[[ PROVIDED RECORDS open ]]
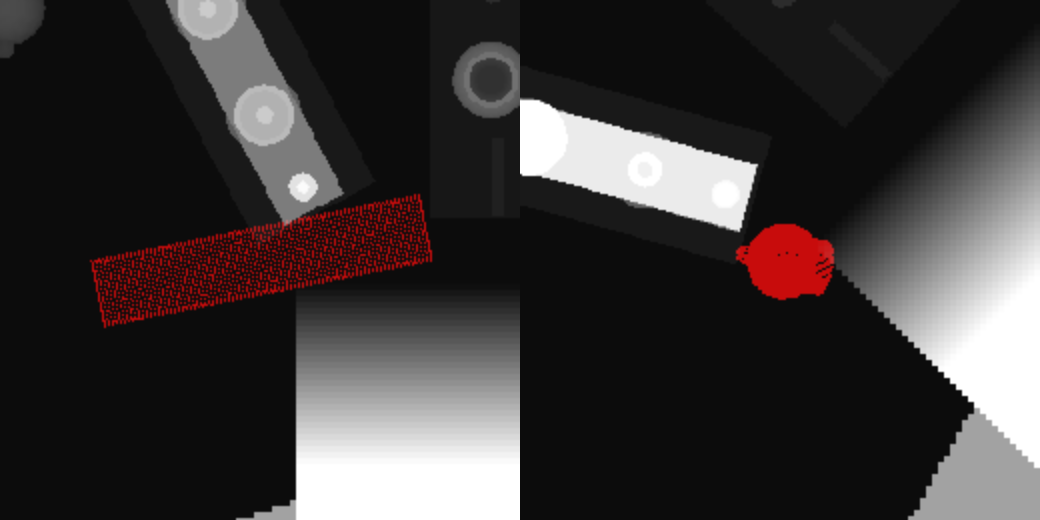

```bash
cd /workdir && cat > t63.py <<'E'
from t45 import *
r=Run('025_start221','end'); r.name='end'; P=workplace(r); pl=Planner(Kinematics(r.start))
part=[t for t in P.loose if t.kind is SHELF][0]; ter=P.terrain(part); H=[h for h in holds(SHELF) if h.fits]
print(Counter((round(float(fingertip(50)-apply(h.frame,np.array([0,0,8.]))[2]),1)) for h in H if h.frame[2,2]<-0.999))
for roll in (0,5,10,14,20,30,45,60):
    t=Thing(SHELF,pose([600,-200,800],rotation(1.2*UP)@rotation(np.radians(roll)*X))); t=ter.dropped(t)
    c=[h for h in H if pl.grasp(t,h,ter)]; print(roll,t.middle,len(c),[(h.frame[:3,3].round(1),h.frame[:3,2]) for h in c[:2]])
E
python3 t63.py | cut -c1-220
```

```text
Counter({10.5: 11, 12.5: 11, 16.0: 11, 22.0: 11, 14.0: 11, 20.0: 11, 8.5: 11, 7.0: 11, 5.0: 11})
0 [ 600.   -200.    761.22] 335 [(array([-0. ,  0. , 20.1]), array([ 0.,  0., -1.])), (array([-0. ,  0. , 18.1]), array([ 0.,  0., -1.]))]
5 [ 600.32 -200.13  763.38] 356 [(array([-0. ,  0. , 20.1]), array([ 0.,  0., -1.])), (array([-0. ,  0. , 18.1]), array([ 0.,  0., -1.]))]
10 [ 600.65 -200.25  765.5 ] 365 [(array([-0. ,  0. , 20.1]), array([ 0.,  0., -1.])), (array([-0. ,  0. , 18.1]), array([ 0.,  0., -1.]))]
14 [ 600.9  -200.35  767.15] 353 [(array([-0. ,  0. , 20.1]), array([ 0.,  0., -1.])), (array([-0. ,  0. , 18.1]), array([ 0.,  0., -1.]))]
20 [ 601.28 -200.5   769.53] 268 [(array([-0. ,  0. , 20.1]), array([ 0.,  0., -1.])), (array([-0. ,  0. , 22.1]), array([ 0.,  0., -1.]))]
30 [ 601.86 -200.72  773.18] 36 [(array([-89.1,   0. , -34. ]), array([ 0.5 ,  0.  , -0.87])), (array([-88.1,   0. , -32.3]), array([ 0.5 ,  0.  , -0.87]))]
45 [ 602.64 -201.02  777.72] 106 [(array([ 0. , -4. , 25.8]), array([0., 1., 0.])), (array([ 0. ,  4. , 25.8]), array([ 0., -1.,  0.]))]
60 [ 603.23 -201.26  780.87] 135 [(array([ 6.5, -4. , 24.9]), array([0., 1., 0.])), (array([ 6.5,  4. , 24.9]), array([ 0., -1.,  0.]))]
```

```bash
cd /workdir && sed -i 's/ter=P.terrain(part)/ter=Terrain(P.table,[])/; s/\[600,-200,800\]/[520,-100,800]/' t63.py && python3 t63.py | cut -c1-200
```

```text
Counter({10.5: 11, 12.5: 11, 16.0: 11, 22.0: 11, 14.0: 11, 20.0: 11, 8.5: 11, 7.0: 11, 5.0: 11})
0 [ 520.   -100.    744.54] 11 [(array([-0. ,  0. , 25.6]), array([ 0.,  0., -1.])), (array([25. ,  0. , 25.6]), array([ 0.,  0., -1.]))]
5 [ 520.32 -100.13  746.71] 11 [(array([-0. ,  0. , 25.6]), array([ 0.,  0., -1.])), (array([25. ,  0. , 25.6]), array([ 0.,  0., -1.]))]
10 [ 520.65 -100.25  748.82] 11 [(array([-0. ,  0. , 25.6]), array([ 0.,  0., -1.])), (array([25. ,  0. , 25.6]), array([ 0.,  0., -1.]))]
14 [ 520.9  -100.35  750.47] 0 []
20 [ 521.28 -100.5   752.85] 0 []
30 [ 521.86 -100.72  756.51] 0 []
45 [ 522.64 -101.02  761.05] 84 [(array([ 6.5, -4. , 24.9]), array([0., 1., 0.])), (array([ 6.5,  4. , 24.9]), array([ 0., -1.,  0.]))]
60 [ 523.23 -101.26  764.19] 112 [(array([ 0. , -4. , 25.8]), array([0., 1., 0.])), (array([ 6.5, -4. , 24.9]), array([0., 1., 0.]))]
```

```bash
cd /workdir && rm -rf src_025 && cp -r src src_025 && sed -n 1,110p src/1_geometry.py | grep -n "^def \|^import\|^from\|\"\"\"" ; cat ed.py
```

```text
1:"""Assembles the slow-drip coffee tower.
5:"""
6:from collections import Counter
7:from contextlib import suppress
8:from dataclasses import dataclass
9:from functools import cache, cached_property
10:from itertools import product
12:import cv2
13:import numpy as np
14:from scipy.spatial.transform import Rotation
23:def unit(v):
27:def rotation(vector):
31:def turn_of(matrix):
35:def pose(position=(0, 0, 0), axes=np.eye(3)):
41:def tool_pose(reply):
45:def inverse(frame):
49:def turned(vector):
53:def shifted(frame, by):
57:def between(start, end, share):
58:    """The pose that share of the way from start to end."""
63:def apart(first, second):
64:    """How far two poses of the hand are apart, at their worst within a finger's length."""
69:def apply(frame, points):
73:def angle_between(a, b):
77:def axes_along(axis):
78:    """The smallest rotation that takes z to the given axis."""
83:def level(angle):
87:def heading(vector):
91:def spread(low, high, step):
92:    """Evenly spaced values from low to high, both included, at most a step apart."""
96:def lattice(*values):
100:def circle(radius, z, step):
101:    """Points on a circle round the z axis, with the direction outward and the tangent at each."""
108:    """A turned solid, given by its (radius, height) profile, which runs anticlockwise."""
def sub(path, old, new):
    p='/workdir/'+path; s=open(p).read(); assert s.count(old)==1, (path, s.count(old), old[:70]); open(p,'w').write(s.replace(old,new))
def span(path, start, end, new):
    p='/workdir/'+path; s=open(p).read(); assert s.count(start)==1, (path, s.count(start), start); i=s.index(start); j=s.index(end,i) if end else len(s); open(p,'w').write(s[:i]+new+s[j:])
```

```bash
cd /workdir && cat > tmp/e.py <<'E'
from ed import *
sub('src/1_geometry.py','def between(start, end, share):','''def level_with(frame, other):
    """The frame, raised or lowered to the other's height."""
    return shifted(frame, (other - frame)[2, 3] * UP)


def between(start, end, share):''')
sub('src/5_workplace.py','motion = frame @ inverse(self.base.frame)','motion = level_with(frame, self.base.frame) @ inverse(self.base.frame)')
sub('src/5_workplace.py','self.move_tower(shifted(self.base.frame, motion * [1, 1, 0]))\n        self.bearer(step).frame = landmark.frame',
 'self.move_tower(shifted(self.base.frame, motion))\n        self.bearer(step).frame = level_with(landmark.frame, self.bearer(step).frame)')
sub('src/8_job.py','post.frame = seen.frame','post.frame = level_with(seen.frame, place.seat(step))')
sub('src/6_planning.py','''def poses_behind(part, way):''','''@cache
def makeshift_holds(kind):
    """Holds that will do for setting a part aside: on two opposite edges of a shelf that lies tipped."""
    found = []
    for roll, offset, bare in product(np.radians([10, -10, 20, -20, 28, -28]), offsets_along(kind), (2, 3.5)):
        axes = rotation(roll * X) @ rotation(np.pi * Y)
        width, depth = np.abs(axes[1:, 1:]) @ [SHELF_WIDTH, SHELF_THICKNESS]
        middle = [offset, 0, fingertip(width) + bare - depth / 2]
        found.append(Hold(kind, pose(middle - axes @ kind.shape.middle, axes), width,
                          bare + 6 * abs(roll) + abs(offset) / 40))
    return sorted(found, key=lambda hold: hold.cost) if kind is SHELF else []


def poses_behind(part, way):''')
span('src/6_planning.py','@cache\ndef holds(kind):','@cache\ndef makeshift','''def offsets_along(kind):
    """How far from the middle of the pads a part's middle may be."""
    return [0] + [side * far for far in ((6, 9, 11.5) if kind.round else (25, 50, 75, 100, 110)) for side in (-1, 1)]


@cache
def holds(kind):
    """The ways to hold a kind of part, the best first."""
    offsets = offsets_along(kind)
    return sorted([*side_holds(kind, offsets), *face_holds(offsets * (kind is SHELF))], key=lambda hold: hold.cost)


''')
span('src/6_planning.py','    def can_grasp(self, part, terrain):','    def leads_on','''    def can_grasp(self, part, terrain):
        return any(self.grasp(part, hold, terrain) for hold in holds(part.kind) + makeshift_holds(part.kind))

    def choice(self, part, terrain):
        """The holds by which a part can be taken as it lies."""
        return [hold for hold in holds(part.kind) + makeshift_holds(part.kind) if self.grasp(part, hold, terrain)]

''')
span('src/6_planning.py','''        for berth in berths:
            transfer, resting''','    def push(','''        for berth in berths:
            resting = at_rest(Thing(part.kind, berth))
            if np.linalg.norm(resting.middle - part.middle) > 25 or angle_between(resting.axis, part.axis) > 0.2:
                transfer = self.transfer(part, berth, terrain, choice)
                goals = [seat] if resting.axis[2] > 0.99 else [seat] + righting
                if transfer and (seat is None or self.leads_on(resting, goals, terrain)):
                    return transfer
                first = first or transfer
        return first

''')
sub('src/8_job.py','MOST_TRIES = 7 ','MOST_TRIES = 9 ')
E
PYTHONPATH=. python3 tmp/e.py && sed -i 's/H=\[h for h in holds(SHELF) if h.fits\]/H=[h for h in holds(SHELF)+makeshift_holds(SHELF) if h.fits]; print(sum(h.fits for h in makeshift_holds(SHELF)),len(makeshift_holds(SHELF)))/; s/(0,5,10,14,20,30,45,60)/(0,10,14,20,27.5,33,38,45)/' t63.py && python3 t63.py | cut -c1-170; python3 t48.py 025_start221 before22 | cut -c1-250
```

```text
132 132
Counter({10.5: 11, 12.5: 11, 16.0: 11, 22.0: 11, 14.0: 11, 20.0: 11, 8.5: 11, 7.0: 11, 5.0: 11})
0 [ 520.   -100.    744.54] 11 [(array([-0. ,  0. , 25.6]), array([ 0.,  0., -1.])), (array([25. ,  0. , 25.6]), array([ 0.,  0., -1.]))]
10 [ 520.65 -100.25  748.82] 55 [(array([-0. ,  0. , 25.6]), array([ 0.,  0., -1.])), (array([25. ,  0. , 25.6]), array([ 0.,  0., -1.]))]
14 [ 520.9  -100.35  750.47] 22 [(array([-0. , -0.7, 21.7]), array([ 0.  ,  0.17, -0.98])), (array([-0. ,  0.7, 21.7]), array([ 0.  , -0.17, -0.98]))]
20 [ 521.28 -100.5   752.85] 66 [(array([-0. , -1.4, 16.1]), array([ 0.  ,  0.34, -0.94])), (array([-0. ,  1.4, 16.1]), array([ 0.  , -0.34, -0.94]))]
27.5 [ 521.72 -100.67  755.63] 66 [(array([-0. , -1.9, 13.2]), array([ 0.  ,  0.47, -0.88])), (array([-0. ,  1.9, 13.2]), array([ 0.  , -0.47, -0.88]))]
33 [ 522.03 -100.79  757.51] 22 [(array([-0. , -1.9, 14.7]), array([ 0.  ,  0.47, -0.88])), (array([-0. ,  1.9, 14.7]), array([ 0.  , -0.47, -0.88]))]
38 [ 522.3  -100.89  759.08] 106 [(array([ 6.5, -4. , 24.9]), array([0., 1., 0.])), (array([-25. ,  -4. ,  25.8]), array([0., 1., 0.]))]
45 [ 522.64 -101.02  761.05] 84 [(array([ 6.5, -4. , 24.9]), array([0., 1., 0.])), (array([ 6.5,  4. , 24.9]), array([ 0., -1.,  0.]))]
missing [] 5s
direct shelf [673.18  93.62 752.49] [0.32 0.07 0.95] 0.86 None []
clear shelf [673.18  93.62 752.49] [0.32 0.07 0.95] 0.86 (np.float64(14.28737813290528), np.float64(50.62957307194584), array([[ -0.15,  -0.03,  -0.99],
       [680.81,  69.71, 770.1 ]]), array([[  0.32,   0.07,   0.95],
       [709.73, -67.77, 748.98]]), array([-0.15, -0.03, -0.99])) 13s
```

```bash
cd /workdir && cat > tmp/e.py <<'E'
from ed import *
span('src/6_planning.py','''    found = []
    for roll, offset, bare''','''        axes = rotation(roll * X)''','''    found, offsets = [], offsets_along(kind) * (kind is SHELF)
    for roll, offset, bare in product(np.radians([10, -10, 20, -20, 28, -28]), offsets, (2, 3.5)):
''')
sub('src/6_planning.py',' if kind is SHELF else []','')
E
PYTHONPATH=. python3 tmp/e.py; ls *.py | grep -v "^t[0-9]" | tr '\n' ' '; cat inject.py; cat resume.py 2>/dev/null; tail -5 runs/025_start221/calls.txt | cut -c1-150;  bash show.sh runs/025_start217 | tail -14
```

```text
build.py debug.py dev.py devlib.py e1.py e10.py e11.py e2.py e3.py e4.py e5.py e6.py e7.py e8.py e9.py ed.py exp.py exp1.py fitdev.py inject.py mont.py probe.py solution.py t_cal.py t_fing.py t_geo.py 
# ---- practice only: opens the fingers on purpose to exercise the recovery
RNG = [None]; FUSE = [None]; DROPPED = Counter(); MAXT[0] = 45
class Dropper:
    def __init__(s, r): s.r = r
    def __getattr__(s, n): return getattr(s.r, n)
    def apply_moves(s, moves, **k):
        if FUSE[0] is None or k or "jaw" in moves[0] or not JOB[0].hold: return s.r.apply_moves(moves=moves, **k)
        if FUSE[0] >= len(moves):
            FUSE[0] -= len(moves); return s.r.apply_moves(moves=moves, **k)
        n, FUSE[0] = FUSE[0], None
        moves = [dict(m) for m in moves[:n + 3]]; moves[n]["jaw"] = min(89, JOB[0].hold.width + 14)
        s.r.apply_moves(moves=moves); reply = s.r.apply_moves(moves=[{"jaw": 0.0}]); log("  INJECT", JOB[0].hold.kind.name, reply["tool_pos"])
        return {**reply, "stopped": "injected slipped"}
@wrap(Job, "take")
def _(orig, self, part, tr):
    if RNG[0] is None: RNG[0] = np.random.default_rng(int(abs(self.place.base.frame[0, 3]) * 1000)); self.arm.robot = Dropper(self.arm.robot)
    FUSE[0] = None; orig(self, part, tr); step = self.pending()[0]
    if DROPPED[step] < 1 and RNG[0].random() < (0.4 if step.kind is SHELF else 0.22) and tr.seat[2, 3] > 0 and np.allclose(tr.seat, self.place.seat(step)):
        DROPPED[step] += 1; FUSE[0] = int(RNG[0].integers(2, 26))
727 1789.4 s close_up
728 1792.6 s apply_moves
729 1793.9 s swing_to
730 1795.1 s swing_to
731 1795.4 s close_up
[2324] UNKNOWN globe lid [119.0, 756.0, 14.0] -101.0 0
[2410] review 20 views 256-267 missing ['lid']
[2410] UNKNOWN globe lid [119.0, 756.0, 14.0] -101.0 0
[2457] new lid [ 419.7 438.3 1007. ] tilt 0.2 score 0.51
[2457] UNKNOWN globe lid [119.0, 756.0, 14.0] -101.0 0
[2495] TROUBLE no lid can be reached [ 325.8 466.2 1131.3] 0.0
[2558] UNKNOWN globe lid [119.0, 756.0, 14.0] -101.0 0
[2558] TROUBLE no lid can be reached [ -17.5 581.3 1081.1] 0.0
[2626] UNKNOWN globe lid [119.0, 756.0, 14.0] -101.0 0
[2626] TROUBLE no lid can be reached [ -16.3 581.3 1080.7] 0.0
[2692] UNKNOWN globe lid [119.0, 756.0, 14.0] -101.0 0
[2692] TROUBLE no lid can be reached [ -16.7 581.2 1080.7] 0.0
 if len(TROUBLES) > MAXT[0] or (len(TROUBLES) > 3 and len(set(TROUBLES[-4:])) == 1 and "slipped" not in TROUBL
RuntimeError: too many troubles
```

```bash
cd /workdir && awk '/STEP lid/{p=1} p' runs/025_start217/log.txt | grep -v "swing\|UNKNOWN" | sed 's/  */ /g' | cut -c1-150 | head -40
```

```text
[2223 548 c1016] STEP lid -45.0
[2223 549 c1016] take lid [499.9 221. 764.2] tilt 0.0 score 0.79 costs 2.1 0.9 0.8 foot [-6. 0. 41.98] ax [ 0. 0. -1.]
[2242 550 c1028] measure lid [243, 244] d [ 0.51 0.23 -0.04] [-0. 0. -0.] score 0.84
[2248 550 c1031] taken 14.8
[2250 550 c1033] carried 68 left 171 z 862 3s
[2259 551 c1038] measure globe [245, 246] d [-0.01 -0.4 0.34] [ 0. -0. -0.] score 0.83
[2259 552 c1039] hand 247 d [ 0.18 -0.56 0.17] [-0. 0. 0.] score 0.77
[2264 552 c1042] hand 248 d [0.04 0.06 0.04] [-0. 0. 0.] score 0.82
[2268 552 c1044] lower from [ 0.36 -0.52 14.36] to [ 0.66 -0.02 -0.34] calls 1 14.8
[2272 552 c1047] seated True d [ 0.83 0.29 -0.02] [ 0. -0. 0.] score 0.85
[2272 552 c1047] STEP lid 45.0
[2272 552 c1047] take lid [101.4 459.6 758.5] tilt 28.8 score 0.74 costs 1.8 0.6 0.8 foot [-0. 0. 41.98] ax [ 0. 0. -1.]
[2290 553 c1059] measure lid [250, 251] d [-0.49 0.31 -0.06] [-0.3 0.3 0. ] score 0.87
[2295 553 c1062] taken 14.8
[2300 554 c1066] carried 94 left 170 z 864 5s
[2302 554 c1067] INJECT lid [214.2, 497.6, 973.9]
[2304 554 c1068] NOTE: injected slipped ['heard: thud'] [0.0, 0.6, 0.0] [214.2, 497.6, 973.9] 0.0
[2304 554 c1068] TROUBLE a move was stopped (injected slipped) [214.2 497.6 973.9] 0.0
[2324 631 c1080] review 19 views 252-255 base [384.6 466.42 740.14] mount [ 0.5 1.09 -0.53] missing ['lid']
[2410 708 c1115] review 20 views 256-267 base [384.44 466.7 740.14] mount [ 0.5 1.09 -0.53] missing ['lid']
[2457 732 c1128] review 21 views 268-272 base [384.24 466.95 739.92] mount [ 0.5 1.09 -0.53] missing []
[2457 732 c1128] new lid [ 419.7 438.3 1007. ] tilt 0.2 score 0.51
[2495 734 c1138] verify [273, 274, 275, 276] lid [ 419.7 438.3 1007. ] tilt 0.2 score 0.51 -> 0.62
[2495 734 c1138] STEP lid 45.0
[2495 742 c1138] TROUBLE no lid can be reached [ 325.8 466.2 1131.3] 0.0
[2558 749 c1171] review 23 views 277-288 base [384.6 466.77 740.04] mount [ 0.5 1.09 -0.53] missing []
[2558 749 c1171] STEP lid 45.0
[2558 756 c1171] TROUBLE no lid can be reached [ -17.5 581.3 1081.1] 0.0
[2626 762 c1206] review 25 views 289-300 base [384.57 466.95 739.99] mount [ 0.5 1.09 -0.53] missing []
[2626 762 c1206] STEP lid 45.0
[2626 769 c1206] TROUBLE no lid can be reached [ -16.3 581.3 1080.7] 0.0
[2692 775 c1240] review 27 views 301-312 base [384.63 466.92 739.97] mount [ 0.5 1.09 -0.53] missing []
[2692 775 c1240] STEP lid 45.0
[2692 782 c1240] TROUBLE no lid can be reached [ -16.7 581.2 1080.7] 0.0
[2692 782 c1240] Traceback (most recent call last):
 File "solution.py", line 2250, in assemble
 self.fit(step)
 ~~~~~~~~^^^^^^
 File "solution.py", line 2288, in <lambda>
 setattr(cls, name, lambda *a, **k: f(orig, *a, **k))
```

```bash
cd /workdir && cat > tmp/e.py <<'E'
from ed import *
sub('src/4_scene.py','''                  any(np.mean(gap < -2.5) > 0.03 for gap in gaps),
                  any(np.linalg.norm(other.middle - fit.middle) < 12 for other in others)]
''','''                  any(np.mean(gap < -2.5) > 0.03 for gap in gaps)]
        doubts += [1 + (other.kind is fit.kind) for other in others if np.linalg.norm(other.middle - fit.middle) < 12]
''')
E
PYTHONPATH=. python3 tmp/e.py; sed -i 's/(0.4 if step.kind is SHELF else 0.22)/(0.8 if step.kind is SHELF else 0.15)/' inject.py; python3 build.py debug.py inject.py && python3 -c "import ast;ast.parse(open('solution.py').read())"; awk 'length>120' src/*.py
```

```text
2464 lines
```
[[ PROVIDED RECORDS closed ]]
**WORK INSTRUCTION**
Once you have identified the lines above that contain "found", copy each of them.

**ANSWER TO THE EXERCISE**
    found = []
        found.append(Hold(kind, pose(middle - axes @ kind.shape.middle, axes), width,
    return sorted(found, key=lambda hold: hold.cost) if kind is SHELF else []
span('src/6_planning.py','''    found = []
    for roll, offset, bare''','''        axes = rotation(roll * X)''','''    found, offsets = [], offsets_along(kind) * (kind is SHELF)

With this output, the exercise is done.